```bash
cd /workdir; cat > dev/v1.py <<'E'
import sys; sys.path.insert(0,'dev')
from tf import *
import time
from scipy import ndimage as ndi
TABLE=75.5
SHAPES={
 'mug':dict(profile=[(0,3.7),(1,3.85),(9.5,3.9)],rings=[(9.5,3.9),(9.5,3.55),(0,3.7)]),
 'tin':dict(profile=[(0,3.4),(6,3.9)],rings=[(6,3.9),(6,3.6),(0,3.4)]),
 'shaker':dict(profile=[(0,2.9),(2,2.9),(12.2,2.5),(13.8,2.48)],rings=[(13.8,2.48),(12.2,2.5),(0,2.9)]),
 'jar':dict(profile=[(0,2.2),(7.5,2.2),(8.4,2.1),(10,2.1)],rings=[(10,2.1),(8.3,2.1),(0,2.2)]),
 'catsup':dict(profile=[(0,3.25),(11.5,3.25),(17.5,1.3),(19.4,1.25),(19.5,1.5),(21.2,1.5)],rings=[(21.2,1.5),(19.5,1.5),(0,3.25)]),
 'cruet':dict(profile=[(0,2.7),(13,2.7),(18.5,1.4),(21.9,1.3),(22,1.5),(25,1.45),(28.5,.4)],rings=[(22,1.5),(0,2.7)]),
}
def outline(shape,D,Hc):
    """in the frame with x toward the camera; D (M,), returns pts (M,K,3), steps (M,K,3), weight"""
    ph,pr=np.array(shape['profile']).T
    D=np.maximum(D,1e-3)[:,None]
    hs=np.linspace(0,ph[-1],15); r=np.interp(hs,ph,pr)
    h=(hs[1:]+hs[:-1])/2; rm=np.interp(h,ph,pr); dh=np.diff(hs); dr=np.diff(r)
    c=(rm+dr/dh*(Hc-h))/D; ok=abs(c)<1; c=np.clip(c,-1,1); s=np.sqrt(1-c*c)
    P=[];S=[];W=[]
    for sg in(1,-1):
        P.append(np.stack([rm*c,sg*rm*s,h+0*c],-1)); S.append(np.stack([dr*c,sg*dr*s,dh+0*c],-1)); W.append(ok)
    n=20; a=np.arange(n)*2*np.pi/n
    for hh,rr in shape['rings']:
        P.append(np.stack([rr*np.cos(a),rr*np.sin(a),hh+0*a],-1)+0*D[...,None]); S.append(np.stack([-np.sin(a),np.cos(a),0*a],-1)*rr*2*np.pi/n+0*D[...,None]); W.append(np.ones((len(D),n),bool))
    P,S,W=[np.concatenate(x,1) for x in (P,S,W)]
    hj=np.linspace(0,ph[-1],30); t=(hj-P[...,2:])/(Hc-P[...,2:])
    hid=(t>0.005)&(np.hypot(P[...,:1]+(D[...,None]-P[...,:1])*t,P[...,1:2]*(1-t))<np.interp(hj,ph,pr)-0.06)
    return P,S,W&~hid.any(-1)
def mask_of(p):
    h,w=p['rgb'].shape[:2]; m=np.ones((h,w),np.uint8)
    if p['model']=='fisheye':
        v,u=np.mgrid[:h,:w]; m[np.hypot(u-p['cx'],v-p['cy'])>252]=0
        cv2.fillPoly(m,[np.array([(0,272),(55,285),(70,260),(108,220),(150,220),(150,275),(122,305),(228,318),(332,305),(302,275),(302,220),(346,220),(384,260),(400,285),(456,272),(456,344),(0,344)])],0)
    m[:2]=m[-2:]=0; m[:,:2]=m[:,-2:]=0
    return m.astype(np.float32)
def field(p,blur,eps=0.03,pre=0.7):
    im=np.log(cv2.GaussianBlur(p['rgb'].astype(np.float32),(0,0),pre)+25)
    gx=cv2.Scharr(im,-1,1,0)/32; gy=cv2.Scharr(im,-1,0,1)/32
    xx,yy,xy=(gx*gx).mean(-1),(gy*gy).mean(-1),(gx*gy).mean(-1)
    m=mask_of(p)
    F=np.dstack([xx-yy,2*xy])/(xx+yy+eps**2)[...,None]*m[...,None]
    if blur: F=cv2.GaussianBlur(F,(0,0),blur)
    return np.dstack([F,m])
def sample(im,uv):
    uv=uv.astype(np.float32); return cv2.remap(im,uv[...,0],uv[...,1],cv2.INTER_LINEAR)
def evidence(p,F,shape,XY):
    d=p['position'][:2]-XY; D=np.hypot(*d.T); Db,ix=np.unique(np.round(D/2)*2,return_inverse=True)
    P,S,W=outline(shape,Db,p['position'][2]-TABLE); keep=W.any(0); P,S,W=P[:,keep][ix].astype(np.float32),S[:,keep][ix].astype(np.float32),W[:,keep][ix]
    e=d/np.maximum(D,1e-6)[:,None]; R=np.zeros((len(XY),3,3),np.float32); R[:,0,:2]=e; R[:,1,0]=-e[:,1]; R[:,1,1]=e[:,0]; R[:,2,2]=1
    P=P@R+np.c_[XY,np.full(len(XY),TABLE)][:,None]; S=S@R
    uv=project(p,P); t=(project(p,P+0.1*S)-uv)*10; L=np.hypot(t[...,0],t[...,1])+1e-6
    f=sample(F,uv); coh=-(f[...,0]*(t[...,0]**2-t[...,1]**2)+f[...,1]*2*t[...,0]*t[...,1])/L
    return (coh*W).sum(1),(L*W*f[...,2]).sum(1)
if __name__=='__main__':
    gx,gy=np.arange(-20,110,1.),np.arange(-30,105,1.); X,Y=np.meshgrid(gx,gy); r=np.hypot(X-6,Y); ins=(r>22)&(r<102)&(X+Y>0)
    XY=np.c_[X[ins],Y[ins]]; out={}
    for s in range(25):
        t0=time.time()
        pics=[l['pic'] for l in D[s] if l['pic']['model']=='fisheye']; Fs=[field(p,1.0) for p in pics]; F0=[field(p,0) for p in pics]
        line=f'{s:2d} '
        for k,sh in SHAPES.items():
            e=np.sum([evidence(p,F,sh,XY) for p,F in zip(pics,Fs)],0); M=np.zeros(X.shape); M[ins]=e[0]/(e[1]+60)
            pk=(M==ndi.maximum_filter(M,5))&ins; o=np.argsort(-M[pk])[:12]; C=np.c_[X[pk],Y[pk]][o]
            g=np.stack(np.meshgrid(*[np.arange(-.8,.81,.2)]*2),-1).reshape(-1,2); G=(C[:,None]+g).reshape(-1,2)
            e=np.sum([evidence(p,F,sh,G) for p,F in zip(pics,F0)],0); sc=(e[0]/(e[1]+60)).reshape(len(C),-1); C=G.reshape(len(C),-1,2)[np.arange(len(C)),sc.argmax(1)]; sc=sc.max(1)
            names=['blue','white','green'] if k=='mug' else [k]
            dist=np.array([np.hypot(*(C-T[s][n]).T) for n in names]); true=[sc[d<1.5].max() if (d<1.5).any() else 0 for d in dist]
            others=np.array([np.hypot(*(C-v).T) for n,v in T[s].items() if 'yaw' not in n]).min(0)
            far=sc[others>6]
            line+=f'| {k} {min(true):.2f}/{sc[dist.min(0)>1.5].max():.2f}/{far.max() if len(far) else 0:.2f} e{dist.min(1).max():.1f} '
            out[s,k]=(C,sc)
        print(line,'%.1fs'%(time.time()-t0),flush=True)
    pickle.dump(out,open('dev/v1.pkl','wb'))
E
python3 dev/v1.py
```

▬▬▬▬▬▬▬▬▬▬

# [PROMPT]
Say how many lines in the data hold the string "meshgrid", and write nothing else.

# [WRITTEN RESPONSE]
2